Meaningful, yet often hidden thermal performance losses occur in feedwater heaters. These controllable losses frequently occur because of poor-performing level controls. In this article, three issues related to feedwater heater performance are discussed. First, the large cost of a minute change in plant thermodynamic performance is quantified. Next, the physical difficulties of accurate level control are presented, as well as background on the important role that feedwater heaters play within the plant steam cycle. Finally, two short case studies are presented that quantify the cost savings that accrued to plants that successfully updated their feedwater heater level controls.

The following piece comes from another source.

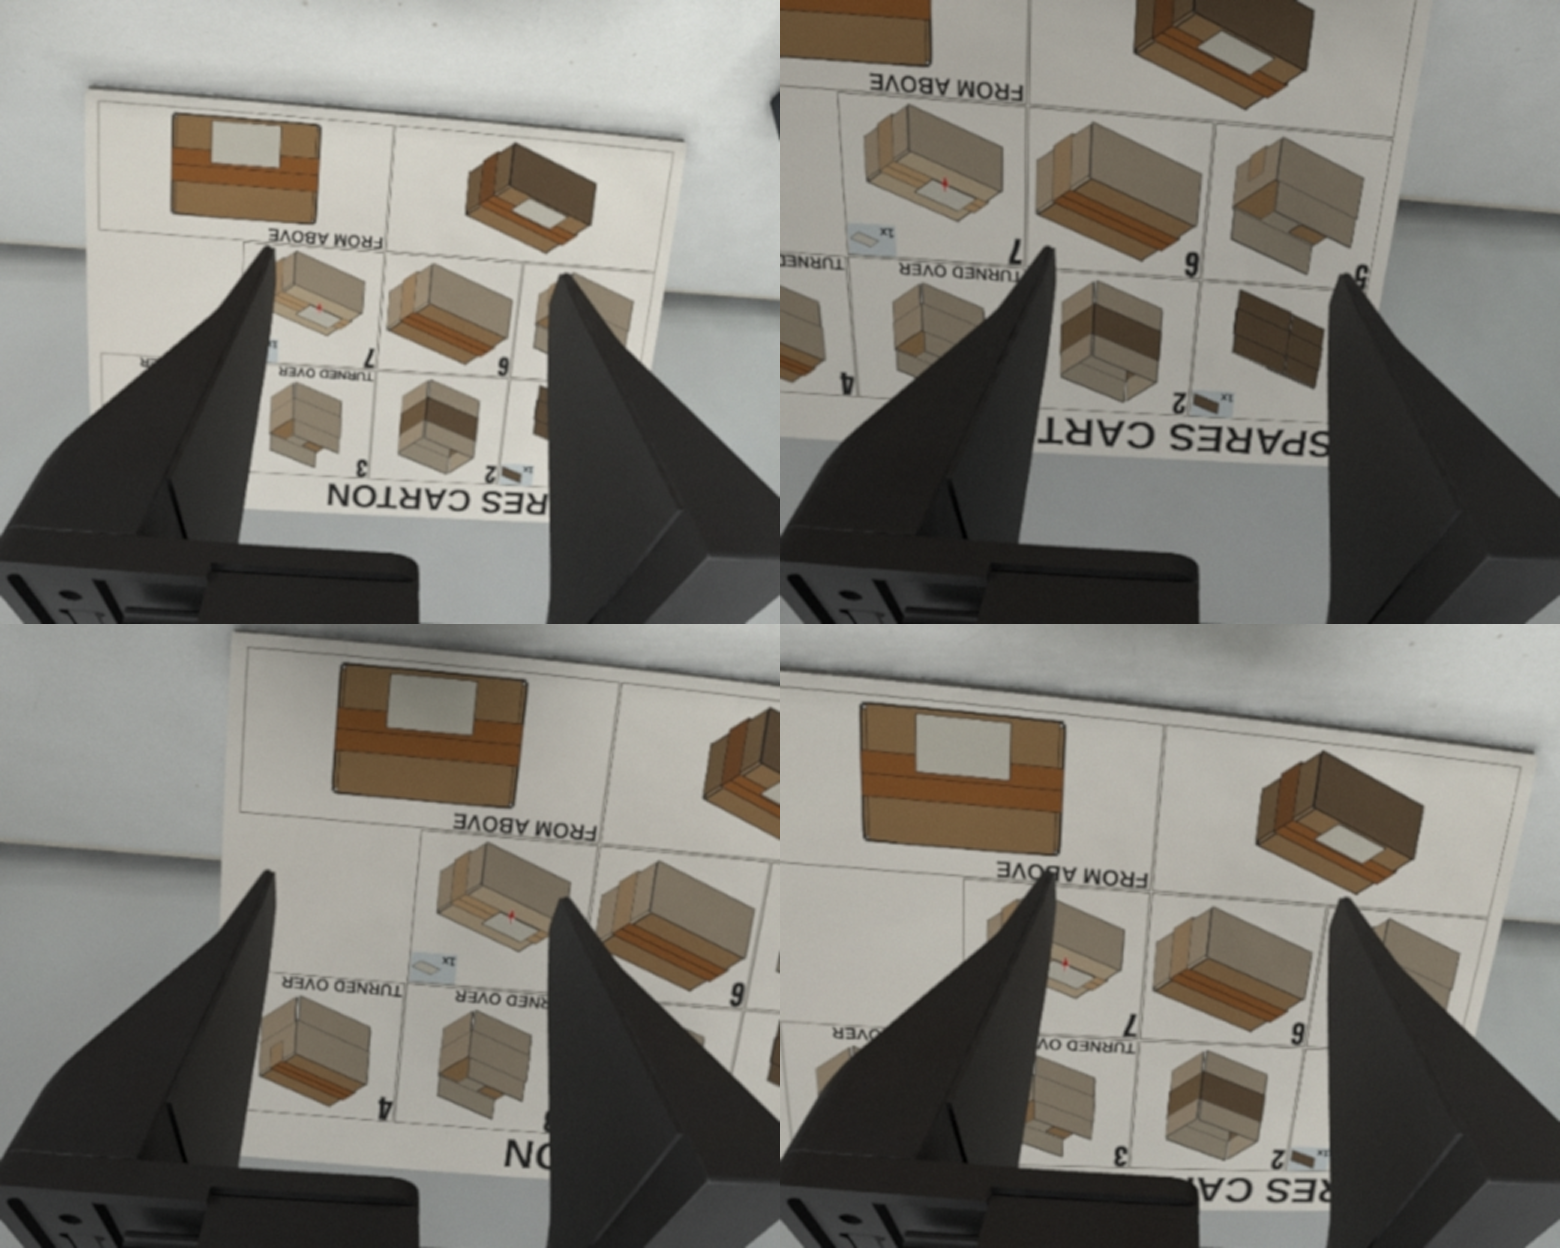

## Cost of Heat Rate Deviation

Heat rate is a measurement used in the energy industry to calculate how efficiently a power plant uses the heat content of the fuel, expressed as the Btu of fuel heat required to produce a kilowatt-hour of electricity in units of Btu/kWh. The heat rate of just the steam turbine portion of the conventional power plant may also be calculated by dividing the energy content of the steam entering the steam turbine by the electricity generated. The turbine cycle heat rate represents the combined performance of the turbine, condenser, feedwater heaters, and feed pumps. The unit heat rate is found by dividing the steam turbine heat rate by the boiler efficiency.

If the plant operated without any losses, all of the fuel heat energy would be converted into electricity and the unit heat rate would be 3,412 Btu/kWh (the conversion factor between Btu and kWh at 100% efficiency). Although never achievable, the goal of the performance engineer is to find ways to continuously reduce the plant’s heat rate, because a lower heat rate (higher efficiency) reflects more cost-efficient operation of the plant.

Calculating the annual fuel cost associated with slight deviations from the plant’s target heat rate is always enlightening because the impact is much more profound than expected. For example, if a plant’s target heat rate is 12,000 Btu/kWh and the actual is a mere 0.1% higher than target or 12,011 Btu/kWh, what is the increase in annual fuel cost?

The change in annual fuel cost (\$/year) for a 1 Btu/kWh deviation in heat rate can be calculated simply as HRD/BE x FC x CF x UGC x T, where:

HRD = heat rate deviation (Btu/kWh)

BE = boiler efficiency

FC = fuel cost (\$/million Btu)

CF = plant capacity factor

UGC = unit gross capacity (kW)

T = 8,760 hours per year

If we assume for a typical 500-MW coal-fired plant that BE = 88%, the fuel cost is \$2.01/MMBtu, CF = 85%, we will calculate the change in annual fuel cost as 1/0.88 x 2.01/1,000,000 x 0.85 x 500,000 x 8,760 = \$8,504/year. A very small 11 Btu/kWh deviation means that the fuel cost will increase \$93,540 per year (see sidebar).

## Feedwater Heater Operation

Feedwater heaters are used to heat feedwater before the water enters the boiler. The higher the feedwater temperature, the less fuel is required to produce the steam used to produce electricity in the steam turbine. However, steam is extracted from different locations on the steam turbine to heat the feedwater, which increases the plant heat rate. The net effect of feedwater heating using extraction steam is a reduction in the plant heat rate.

The typical coal-fired power plant has six to seven stages of feedwater heating. The number of feedwater heaters is an economic balance between the added capital cost (the price of a typical feedwater heater is ~\$1.2 million) and improved operating efficiency over the life of the plant (Figure 1).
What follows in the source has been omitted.